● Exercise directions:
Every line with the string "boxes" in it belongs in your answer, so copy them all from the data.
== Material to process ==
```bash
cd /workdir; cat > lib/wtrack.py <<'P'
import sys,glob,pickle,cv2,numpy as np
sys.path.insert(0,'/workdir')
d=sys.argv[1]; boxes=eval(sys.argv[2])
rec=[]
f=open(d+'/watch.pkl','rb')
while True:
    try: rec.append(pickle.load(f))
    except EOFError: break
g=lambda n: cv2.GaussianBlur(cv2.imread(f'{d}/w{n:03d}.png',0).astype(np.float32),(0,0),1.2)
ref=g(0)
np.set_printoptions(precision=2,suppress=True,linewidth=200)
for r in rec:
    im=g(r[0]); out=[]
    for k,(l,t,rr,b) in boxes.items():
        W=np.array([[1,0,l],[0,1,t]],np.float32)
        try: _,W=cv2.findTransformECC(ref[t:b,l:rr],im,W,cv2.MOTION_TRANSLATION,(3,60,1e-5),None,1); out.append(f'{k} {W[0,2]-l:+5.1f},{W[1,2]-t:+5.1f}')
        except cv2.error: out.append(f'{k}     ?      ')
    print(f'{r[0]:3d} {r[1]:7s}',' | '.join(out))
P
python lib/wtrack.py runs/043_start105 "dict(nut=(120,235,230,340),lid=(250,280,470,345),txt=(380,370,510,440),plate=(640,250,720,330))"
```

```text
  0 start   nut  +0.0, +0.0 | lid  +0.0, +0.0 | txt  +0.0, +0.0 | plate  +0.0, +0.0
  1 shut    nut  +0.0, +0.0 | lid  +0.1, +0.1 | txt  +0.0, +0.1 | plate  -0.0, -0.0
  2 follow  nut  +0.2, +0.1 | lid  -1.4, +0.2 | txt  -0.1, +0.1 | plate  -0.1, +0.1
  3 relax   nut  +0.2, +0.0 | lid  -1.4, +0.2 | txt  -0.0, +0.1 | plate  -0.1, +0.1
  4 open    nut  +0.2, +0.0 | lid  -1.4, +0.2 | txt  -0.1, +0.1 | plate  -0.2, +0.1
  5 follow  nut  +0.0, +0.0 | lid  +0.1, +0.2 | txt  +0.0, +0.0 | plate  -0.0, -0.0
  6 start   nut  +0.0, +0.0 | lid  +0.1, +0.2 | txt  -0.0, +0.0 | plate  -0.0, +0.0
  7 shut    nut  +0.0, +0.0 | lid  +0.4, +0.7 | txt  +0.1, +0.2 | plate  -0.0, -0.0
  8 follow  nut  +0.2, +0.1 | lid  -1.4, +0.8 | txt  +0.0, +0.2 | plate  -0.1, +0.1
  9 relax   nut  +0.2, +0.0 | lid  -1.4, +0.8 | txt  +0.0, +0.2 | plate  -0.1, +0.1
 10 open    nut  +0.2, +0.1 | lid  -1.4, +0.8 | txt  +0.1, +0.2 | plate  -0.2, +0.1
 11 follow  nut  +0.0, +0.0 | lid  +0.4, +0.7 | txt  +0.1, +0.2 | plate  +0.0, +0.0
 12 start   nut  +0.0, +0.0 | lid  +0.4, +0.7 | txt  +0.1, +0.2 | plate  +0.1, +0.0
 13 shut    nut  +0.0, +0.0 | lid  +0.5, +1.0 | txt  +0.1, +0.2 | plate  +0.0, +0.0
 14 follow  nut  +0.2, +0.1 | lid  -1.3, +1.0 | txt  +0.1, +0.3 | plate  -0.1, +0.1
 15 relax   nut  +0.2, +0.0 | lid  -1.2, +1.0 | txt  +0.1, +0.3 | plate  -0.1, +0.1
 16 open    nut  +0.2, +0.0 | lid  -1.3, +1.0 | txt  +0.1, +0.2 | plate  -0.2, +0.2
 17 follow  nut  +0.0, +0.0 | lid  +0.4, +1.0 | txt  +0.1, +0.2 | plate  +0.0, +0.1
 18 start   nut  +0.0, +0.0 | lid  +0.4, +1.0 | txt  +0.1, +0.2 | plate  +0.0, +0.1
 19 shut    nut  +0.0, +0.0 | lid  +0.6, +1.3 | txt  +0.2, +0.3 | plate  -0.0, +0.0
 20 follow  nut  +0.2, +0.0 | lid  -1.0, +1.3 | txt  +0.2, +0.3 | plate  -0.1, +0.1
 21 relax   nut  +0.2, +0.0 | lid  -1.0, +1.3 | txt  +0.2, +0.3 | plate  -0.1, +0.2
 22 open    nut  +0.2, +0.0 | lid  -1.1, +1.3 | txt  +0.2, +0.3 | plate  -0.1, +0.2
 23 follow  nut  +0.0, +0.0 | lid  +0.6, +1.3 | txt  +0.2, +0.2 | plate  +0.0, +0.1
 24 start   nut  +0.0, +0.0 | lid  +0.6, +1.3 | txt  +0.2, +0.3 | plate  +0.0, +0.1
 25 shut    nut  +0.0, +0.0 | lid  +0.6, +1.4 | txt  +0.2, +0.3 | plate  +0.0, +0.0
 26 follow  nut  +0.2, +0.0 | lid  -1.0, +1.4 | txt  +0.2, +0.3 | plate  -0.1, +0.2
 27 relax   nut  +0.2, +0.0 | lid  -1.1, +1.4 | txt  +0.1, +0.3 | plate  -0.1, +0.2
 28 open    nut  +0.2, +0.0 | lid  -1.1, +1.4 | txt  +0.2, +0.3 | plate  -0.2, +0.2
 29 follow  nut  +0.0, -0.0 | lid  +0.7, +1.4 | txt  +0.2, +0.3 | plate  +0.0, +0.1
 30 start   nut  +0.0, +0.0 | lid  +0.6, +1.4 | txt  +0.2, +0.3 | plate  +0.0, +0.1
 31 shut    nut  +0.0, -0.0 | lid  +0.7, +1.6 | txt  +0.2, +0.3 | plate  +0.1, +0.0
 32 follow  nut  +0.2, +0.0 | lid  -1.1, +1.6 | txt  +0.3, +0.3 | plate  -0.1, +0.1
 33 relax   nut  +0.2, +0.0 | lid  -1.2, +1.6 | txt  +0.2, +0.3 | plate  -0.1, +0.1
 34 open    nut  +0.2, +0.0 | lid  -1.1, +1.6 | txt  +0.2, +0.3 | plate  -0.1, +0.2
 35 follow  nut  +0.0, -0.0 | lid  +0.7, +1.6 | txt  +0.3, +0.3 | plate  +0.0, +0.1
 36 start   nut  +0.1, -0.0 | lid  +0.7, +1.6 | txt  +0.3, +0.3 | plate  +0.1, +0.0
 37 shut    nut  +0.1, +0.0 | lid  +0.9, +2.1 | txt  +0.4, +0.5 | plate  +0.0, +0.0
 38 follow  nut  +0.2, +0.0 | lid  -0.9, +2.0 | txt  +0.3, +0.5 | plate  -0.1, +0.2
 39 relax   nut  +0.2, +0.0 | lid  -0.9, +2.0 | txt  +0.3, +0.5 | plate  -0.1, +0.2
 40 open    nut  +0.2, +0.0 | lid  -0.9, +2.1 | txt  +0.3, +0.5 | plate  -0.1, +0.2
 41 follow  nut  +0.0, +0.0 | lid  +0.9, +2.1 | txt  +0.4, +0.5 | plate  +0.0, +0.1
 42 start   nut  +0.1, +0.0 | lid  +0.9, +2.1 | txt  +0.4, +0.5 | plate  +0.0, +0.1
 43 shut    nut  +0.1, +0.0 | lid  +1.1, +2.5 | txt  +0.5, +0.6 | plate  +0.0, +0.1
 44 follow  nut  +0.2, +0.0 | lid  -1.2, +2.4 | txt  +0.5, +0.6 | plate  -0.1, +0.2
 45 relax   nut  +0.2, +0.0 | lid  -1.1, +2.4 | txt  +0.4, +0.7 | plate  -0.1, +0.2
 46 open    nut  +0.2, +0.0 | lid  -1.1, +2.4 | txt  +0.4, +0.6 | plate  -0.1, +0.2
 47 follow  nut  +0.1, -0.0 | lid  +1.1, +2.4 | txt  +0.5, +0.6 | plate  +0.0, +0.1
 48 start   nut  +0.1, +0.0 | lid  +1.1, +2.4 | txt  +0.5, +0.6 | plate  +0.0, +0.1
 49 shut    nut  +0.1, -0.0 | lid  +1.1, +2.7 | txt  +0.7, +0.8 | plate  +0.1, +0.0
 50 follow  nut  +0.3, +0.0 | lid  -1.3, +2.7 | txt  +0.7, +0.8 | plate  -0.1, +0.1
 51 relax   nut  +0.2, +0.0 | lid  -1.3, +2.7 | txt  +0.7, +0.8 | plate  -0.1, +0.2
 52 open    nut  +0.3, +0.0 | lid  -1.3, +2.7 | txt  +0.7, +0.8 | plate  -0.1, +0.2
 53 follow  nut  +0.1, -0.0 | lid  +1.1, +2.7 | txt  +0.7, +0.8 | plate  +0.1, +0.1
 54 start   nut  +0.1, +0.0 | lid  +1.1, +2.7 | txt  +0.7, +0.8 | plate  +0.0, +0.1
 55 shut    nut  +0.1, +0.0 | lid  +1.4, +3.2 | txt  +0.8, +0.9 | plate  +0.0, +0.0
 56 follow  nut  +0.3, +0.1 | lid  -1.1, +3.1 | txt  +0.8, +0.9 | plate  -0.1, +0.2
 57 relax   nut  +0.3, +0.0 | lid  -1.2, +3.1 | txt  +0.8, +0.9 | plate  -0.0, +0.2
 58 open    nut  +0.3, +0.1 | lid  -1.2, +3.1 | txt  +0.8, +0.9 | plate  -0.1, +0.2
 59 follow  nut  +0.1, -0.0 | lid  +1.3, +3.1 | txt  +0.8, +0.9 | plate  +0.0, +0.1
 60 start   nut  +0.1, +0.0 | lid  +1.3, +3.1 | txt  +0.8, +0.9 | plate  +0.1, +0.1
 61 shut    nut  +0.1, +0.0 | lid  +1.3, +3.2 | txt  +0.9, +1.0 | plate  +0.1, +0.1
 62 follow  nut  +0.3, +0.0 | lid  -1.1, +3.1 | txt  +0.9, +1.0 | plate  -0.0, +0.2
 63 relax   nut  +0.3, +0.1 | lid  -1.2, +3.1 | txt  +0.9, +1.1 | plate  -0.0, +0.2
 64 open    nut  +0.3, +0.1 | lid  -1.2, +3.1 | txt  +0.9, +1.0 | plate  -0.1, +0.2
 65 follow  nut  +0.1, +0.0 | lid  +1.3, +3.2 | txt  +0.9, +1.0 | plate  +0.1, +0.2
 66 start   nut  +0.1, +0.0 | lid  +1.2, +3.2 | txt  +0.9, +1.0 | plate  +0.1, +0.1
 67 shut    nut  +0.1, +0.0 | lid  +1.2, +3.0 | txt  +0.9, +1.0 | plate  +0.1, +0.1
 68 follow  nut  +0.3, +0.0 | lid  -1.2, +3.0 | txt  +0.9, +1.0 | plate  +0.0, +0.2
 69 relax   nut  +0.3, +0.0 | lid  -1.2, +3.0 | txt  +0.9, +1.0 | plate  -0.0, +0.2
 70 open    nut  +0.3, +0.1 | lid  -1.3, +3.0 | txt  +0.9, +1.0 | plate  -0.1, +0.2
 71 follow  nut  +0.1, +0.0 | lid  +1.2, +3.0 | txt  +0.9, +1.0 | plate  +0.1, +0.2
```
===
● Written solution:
d=sys.argv[1]; boxes=eval(sys.argv[2])
    for k,(l,t,rr,b) in boxes.items():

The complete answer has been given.